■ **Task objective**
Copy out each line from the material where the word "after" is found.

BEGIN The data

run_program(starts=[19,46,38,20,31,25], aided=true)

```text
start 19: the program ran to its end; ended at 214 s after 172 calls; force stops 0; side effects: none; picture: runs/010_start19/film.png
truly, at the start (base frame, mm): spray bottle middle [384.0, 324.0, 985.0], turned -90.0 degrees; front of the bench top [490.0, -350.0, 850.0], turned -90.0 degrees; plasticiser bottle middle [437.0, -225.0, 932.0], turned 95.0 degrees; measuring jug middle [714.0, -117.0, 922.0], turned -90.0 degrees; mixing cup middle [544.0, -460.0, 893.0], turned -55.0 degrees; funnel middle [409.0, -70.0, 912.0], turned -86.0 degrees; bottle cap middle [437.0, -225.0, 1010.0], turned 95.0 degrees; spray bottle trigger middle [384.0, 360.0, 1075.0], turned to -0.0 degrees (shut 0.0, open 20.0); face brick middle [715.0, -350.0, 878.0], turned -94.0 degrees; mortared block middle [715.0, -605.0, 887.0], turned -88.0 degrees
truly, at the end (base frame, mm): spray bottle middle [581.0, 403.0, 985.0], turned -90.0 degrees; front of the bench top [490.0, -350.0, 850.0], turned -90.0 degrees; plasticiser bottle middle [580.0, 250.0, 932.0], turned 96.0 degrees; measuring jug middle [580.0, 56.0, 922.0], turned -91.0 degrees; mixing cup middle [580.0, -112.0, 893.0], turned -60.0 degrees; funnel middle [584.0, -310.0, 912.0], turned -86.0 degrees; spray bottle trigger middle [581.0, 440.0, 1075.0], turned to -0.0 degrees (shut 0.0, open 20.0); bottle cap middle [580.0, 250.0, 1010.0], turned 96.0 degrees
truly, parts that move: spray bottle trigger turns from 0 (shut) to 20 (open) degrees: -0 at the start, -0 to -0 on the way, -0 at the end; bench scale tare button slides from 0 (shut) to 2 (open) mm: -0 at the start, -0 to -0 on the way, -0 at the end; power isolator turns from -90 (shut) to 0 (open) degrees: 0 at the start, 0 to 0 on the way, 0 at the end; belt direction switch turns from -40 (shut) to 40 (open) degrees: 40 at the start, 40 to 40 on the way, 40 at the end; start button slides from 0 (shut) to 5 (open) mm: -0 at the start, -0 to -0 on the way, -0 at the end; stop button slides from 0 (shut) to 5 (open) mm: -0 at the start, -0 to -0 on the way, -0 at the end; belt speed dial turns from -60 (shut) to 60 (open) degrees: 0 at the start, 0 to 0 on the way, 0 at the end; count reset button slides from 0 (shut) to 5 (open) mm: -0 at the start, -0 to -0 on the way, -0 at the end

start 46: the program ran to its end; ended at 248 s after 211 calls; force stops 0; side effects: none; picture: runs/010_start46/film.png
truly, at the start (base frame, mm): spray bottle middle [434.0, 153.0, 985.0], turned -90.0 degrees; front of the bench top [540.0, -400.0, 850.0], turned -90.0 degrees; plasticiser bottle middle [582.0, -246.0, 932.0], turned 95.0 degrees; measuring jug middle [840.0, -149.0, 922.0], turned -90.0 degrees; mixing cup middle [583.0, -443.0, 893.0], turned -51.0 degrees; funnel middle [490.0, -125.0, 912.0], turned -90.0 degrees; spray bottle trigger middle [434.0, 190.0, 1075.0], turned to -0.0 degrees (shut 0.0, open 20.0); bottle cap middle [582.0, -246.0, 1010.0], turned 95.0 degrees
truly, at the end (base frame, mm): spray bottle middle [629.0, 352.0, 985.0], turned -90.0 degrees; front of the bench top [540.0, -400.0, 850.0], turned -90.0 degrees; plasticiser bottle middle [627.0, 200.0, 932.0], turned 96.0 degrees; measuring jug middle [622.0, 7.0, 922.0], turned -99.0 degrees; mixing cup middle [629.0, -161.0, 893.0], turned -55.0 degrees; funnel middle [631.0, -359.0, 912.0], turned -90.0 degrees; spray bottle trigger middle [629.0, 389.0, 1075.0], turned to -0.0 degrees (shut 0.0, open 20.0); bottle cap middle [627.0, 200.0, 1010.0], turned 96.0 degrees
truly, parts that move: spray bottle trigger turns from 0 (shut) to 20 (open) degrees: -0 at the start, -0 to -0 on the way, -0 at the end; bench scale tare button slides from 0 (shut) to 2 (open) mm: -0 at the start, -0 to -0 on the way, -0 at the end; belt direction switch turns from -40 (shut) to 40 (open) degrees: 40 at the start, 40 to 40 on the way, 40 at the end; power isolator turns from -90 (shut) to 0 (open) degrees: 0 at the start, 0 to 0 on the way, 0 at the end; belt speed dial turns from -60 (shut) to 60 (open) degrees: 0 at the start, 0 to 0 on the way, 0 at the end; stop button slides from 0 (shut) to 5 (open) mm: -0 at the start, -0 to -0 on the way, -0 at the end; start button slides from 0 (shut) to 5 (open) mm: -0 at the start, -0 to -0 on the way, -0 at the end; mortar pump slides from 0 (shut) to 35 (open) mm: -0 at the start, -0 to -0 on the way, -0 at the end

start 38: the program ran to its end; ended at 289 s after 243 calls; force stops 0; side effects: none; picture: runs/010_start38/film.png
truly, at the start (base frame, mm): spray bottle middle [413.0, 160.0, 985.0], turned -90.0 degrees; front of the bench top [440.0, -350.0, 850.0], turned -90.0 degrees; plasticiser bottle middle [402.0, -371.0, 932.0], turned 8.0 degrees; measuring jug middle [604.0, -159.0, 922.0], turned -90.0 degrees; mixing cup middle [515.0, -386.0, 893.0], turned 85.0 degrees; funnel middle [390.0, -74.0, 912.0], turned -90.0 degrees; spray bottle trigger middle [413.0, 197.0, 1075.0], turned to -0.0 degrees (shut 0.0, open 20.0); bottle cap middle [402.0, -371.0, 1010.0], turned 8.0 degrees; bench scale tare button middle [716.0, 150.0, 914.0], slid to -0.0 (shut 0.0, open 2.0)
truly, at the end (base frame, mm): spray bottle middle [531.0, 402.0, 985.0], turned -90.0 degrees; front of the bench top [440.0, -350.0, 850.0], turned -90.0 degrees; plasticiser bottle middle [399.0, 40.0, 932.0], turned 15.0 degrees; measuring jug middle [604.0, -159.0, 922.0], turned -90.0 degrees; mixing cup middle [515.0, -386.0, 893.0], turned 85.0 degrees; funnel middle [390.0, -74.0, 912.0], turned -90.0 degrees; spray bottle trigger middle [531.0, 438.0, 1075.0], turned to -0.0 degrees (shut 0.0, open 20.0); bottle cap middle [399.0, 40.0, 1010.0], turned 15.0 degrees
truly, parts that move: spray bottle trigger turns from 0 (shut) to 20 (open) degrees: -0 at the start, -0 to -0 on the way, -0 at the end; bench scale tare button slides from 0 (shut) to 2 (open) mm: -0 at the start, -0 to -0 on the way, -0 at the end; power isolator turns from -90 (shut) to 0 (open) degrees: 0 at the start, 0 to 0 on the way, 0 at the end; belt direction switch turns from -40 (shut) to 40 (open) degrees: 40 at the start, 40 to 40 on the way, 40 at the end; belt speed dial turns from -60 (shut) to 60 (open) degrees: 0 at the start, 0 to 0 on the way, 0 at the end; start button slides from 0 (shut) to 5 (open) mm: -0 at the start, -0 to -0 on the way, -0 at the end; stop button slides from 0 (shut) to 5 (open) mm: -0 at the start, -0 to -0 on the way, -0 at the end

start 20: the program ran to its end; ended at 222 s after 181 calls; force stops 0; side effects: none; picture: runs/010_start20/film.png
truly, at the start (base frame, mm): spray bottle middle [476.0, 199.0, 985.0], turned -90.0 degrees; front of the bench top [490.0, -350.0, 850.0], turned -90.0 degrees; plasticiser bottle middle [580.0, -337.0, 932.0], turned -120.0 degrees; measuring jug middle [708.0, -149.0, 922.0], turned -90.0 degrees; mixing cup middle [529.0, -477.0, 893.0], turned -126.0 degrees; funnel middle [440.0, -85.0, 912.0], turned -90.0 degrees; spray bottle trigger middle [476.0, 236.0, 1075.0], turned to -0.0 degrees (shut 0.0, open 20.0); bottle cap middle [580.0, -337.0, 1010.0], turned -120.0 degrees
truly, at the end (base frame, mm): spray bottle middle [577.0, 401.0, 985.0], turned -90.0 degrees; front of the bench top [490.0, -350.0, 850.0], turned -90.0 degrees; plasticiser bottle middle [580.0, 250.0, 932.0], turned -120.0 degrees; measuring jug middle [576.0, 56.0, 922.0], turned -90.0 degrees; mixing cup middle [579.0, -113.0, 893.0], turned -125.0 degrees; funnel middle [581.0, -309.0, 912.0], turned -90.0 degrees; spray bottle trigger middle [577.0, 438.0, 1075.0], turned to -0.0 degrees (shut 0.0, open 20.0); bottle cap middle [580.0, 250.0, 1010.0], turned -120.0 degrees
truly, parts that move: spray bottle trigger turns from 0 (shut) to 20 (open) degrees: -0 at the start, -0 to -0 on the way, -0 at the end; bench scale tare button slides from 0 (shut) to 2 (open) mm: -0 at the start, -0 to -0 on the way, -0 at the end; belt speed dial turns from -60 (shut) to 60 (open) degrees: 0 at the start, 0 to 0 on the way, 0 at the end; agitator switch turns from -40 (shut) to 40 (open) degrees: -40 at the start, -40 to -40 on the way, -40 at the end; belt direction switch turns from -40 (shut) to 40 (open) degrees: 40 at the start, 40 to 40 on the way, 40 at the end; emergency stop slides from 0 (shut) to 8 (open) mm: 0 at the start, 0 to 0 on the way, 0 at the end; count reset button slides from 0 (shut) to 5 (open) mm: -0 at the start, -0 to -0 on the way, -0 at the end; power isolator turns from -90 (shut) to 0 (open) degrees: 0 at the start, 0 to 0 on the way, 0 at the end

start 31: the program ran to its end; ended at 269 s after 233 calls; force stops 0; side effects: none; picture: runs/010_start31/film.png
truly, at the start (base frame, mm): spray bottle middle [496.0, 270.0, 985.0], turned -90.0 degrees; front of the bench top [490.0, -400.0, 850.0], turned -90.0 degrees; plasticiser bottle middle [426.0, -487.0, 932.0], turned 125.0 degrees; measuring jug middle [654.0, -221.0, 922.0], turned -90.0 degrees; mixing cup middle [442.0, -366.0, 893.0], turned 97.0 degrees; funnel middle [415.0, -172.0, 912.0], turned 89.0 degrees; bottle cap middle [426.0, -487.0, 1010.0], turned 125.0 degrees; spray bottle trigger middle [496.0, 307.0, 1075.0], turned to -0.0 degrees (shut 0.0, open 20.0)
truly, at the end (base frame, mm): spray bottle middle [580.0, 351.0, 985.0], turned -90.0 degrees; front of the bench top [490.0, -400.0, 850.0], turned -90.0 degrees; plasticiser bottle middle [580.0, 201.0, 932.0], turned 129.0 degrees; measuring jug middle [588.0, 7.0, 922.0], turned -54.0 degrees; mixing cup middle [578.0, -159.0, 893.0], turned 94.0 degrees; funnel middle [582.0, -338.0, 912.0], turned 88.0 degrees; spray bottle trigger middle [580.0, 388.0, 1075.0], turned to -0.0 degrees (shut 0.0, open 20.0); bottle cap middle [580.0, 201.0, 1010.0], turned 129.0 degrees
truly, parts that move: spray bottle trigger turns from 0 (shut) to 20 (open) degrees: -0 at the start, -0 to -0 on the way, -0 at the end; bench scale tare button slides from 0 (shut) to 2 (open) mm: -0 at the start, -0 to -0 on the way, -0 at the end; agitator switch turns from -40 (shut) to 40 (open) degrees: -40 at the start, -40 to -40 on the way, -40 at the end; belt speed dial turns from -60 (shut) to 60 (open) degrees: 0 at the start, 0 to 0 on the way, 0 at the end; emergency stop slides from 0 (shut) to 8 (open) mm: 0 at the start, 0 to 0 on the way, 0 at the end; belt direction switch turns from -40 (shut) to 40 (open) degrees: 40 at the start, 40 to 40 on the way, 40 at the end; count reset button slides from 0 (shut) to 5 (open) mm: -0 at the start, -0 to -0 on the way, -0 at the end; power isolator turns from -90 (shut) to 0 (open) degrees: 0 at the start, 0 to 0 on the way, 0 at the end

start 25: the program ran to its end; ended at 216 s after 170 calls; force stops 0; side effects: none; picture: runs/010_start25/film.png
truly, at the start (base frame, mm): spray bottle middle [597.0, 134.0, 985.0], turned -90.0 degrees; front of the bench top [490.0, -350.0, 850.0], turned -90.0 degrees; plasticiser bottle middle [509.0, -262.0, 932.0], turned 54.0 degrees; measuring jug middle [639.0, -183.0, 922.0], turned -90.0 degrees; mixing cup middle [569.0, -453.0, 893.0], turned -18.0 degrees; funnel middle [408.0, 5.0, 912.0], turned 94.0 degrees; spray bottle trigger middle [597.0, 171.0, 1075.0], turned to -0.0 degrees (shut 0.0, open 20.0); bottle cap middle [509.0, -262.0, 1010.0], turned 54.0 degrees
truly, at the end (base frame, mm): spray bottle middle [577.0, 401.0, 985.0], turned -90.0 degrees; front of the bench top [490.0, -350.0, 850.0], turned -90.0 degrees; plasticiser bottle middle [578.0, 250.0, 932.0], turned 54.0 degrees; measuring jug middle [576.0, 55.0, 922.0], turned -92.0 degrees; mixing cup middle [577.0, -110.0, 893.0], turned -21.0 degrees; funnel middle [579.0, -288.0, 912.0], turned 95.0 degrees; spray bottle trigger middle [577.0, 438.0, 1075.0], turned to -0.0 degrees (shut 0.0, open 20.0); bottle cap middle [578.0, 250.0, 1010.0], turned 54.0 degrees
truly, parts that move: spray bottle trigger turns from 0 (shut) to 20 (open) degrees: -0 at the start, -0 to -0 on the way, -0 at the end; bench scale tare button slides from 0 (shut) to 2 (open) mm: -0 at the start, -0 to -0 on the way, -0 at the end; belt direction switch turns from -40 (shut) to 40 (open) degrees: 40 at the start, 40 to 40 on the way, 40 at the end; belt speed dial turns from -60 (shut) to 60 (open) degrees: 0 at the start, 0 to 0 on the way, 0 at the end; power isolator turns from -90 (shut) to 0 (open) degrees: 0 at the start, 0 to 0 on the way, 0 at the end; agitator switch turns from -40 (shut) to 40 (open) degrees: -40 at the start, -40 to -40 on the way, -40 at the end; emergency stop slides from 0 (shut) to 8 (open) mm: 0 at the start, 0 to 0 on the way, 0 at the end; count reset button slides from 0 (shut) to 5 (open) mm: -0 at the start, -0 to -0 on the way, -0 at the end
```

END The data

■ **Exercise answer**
start 19: the program ran to its end; ended at 214 s after 172 calls; force stops 0; side effects: none; picture: runs/010_start19/film.png
start 46: the program ran to its end; ended at 248 s after 211 calls; force stops 0; side effects: none; picture: runs/010_start46/film.png
start 38: the program ran to its end; ended at 289 s after 243 calls; force stops 0; side effects: none; picture: runs/010_start38/film.png
start 20: the program ran to its end; ended at 222 s after 181 calls; force stops 0; side effects: none; picture: runs/010_start20/film.png
start 31: the program ran to its end; ended at 269 s after 233 calls; force stops 0; side effects: none; picture: runs/010_start31/film.png
start 25: the program ran to its end; ended at 216 s after 170 calls; force stops 0; side effects: none; picture: runs/010_start25/film.png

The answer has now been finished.